Lmao😂 that’s when I created a reddit. When I was at a job I didn’t like lol
From the first time I watched the show as a teen, I never understand why Miranda (or anyone) liked Steve. I found him ugly, and he was a whiny, immature, insecure loser who essentially acted as a parasite and deliberately manipulated Miranda by always playing the victim and preying on her insecurities about being too masculine. And I agree his voice is annoying af.
There’s literally nothing good about him, and Miranda was clearly only with him out of fear of being alone.
I think Miranda is a cautionary tale of what happens when you’re a woman who has a high powered financial life, career but low self worth/esteem and therefore lets loser men guilt her into making decisions against her bst interest. I think the writers actually showed a very realistic and relatable character arc. Many women I know have ended up in this trap (including myself) and it’s fitting Miranda did as well. Even getting back together with Steve after Brady was born – she wanted to make it work with the father of her child, which is not uncommon. It’s a fantasy many women have. Its also hinted at that Miranda doesnt have a necessaeily close relationship with her family of origin so perhaps that was a factor. I think Miranda was unhappy with her life in a lot of ways, which is why her attitude was always so cynical and judgmental (in earlier seasons). While I have qualms with the followup series, Miranda divorcing Steve makes tons of sense.
Conclusion from this episode – Miranda is a basket case – at least her character has been betrayed like this.
Honestly, she chose Steve because she had the illusion that she could control him.
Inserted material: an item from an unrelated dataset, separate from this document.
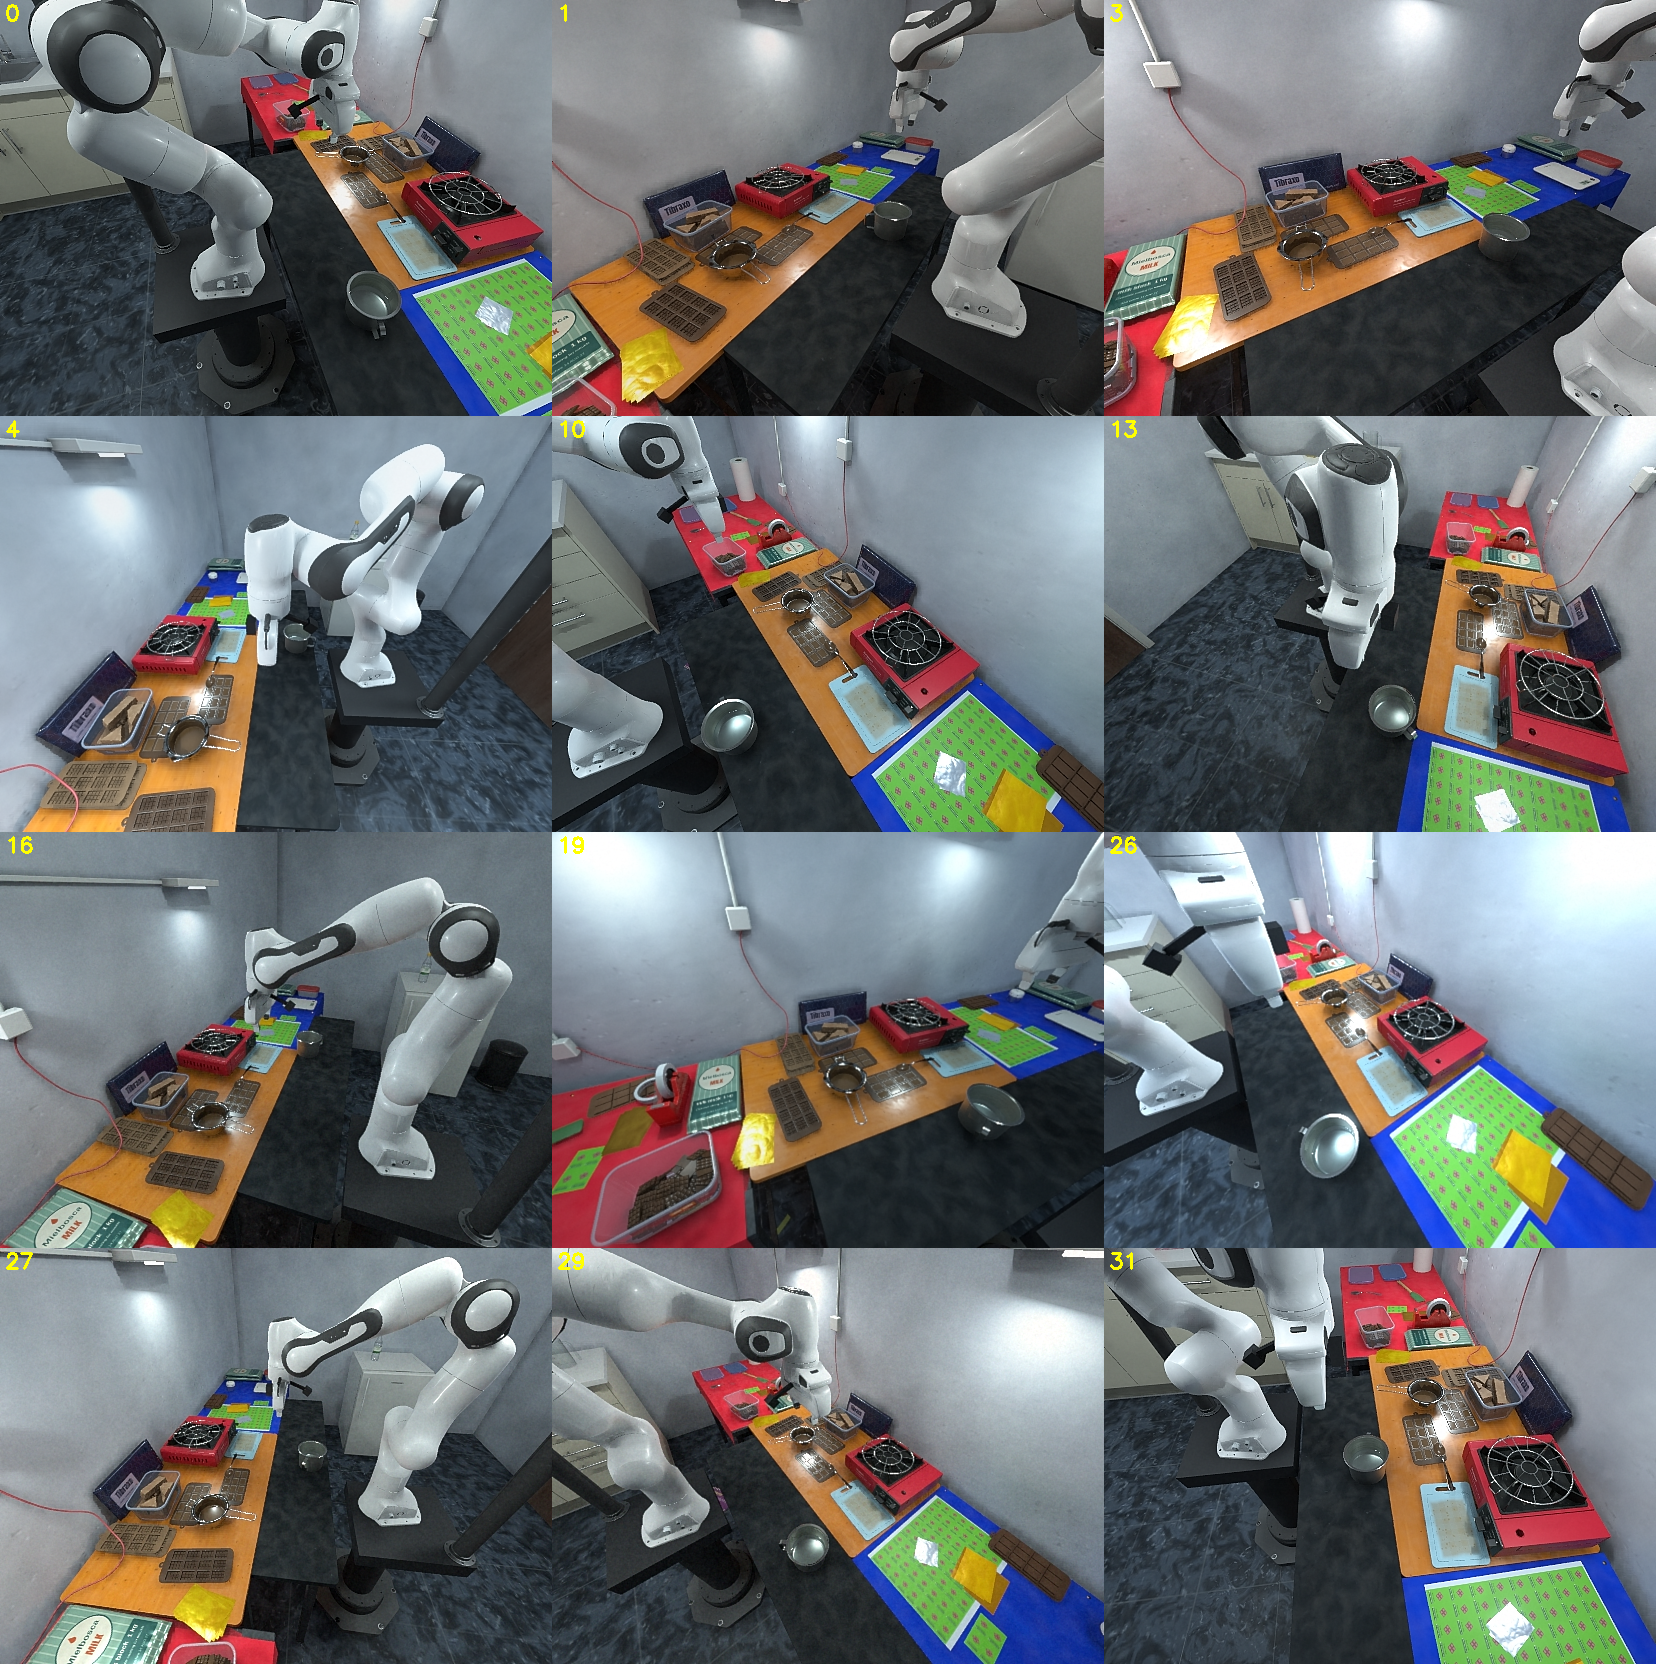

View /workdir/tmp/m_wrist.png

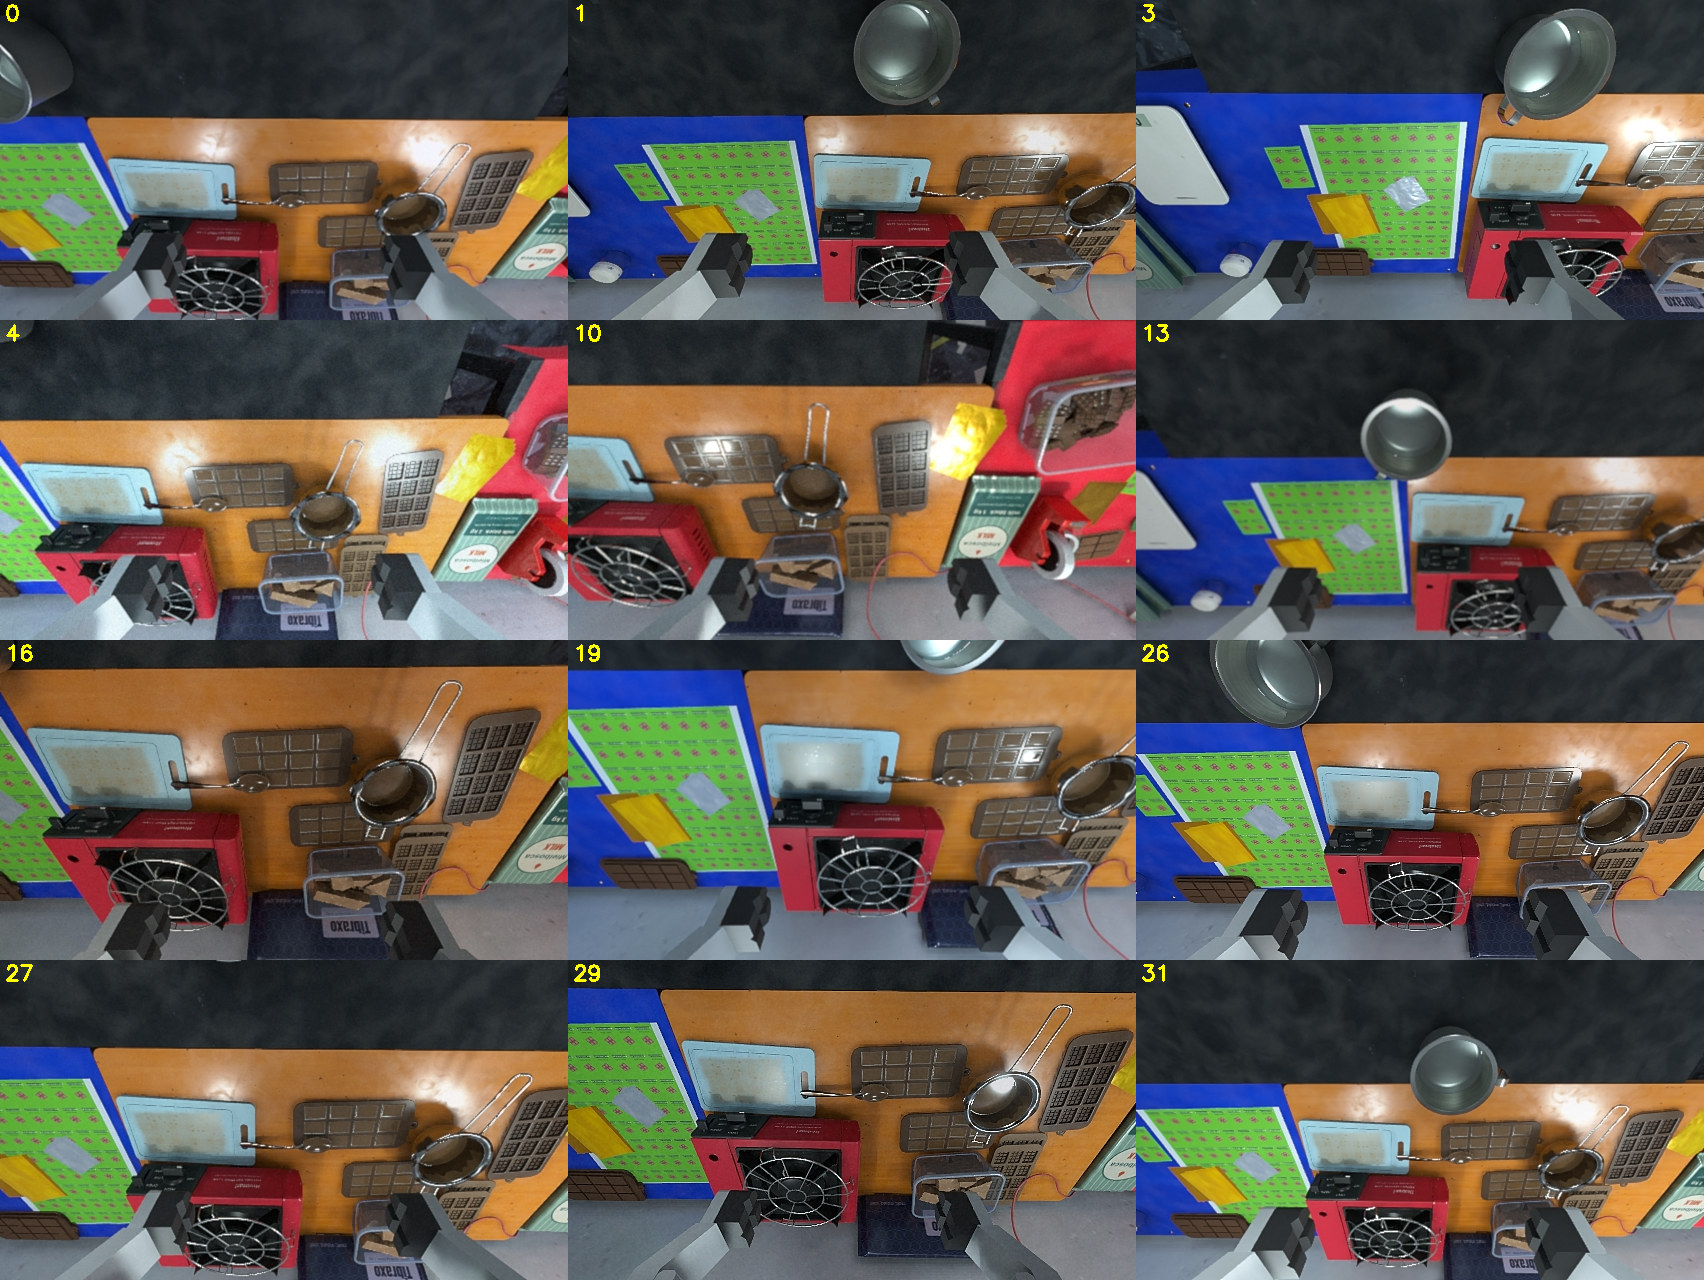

That’s why she tried to buy the suite for him. That’s why she chose Steve over Dr. Robert. She didn’t want to be in an equal relationship.
She never accepted him for what he is, a working-class bartender who will not understand her high-demand lifestyle with a man-child ego.
At the same time, she was so scared of what people thought about her that she didn’t enjoy herself or her success and money.